I’ve seen some loading routines that needed temporary or staging data. We used to have some of this in a financial services firm where we had dedicated machines that would pick up files and then load them. However since we weren’t sure which machine would load what data, we wanted a shared data source. The developers didn’t know what to do, or how to share a staging table, so they used temporary tables. This gave us an all-or-nothing approach since the temporary tables disappeared if the connection was lost.

We also needed a similar shared temporary storage at SQLServerCentral for mail processing. We wanted to pull out rows from a table for a particular sending process, and mark them as used by that process only. Since we had multiple machines that would act as senders, each of them generic, again, we wanted to share some type of “workspace” on SQL Server, but have it unique to each connection.

The way that I’ve handled both of these in the past is to create a real table containing the structure I need and then add a column to it that identifies the session. If there’s an issue, you can see what rows were in process by a session and either assign them elsewhere, or return them to the pool.

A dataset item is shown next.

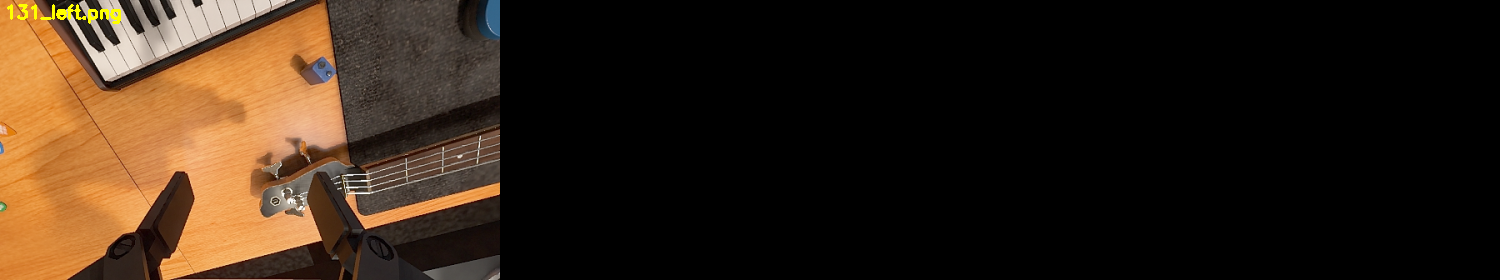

As an example, let’s say you need to send lots of emails, but you want to store some of this data in SQL Server as it’s processed. I could create a table like this:

CREATE TABLE EmailSends
( EmailAddress varchar(20)
,
SUBJECT varchar(200)
,
Msg varchar(2000)
,
SPID int
)

I have the basic data here to send an email. I can load this from other tables, and then add in the SPID. This column allows me to uniquely identify a session, and the process working with this table can determine which rows it should process. I could load this table like this:

INSERT EmailSends
SELECT
EmailAddress, '', '', @@SPID
FROM EmailList
This inserts all the emails, and marks these rows as belonging to my SPID. If another connection ran this same query, they’d have rows marked with a different SPID. I could now do some processing on “my” rows like this:
UPDATE dbo.EmailSends
SET Subject = a.SUBJECT
FROM
EmailSubjects a
WHERE a.EmailID = 1
AND EmailSends.SPID = @@SPID

What happens if there’s data in this table with my SPID that isn’t mine? That can’t happen if you do this both at the beginning and end of your connection:
DELETE dbo.EmailSends
WHERE SPID = @@SPID

It’s a crude technique, and doesn’t necessarily fit a lot of situations, but if you want to use this to manage workloads, maybe redistribute things to different processes, this can help you.